The silence had never truly settled. It was simply that we had stopped hearing it. In a place like this, even the absence of sound felt dangerous, as if something were listening just beyond the smooth, artificial air. Ayyi stood motionless in front of the symbol carved into the wall, watching it as though he expected it to move again. Bintou slowly circled us, her steps heavy against the strangely hollow floor. As for Amad, he was breathing too fast, like every extra second inside this place was costing him a piece of his stability.
I still couldn't erase the silhouette I had glimpsed earlier. It had my shape. My posture. That same lack of expression I never realized I could wear. Maybe my mind was playing tricks on me. Maybe the light was distorting things. But nothing here followed logic. Nothing reflected anything. No shadows. No reference points.

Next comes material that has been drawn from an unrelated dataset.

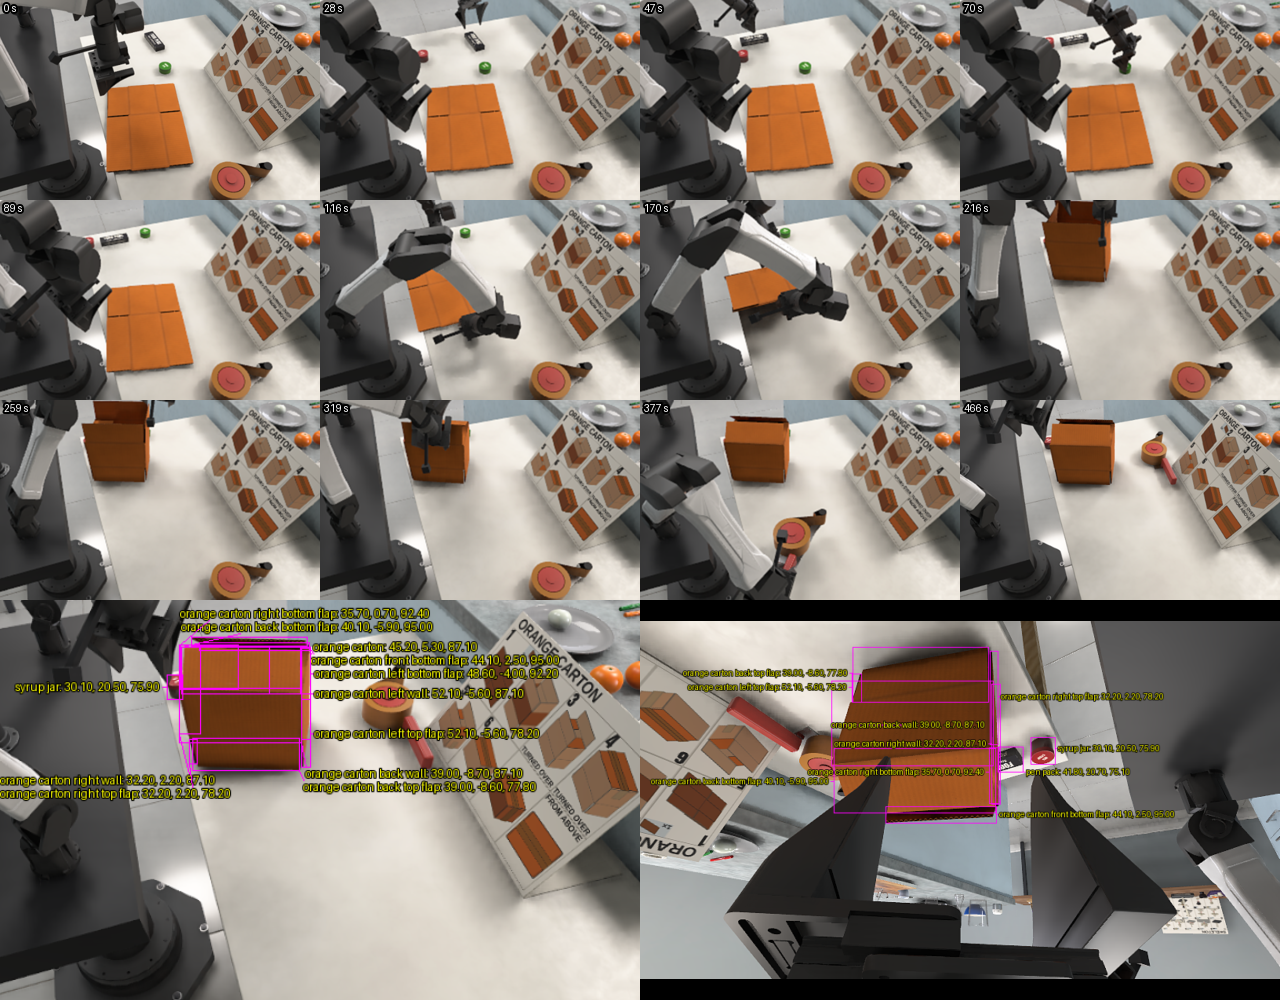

Just a perfect, artificial brightness, as if the Arena were imitating the idea of a space without ever creating a real one.
"We need to move," Ayyi said.
His voice crossed the room like a scalpel. He never wasted words. If he spoke, it meant he had already reached a conclusion. Bintou stopped immediately. Amad lifted his head as if someone had just given him a vital order. I waited. When Ayyi observed in silence for too long, it was rarely good news.
"Move where?" I asked. The question sounded foolish in a place without doors or horizons, but someone had to ask it.
Ayyi stepped toward the center of the room. "The Arena isn't static. It reacts." He closed his eyes briefly. "The floor changed. The resonance isn't the same as it was a minute ago."
"You mean it's listening to us?" Amad asked, uneasily. "Because I really don't like that."
"I don't know if it listens," Ayyi replied. "But it responds."
I had no desire to imagine what a place that responded might imply. If something was observing us, it meant there was a purpose. And purpose meant a plan.
A tremor passed through the floor. Not quite a quake. More like a breath. Bintou stepped back, ready to strike whatever might emerge from the white. Ayyi raised a hand, not to command her, but to prevent a reckless reaction. "Look," he said.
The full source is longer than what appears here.